Scène Ouverte

A new space dedicated to Eating Well


The Scène Ouverte is designed as a unique place for meeting and sharing ideas around fresh Foodservice talent and will feature three days of events organised by BON magazine (GOOD, in English), including a day of events in collaboration with Bleu Blanc Coeur called Chefs & Producers, followed by 2 days of culinary competitions.

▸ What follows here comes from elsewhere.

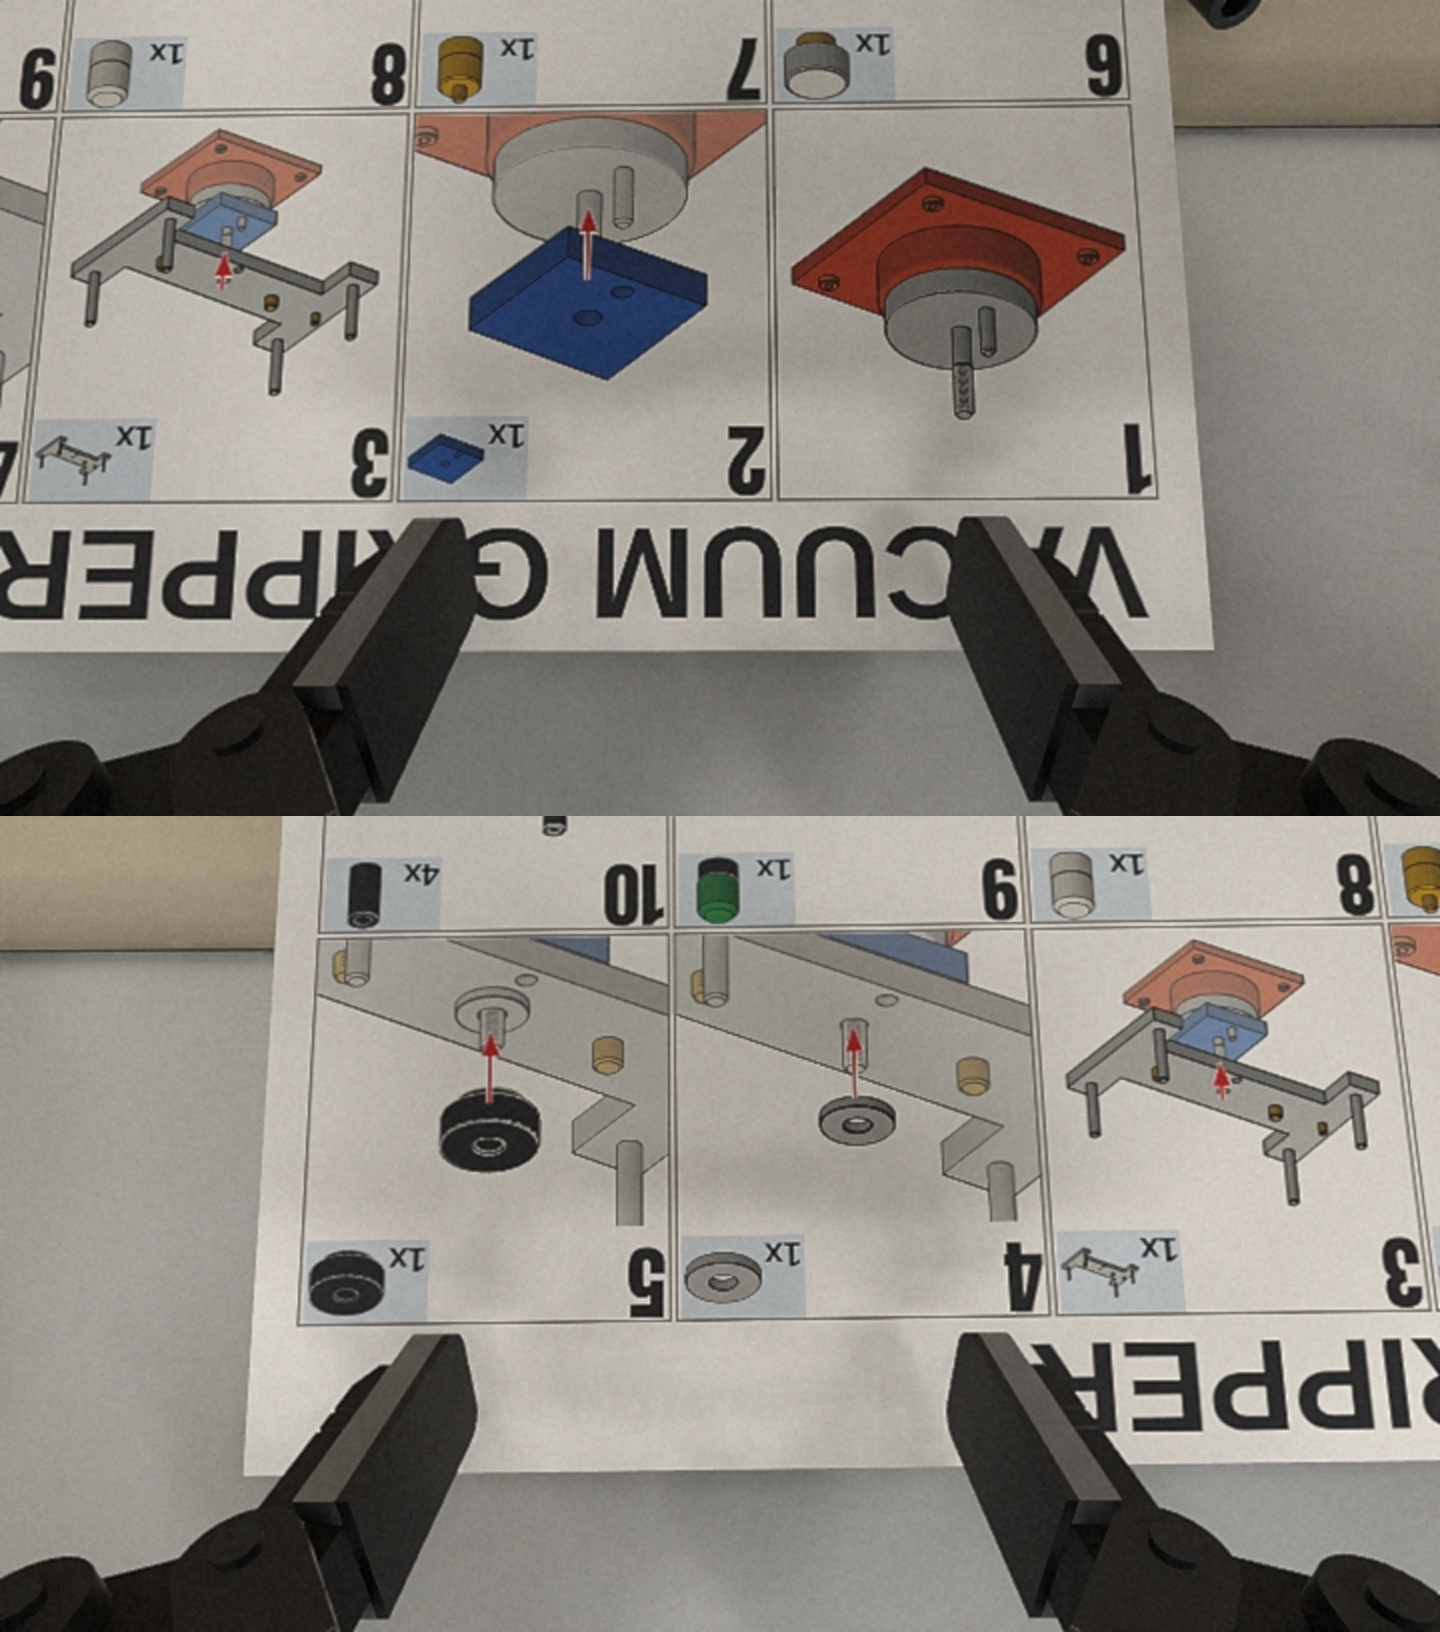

The Scène Ouverte will serve as the meeting place for the most innovative equipment manufacturers, producers and numerous industry talents.


“In November, at EquipHotel, cooking becomes an experience to be imagined, experienced and tasted for the love of GOOD FOOD. This year, Scène Ouverte will create space for talking, creating, sharing, culinary performances and remarkable encounters with chefs"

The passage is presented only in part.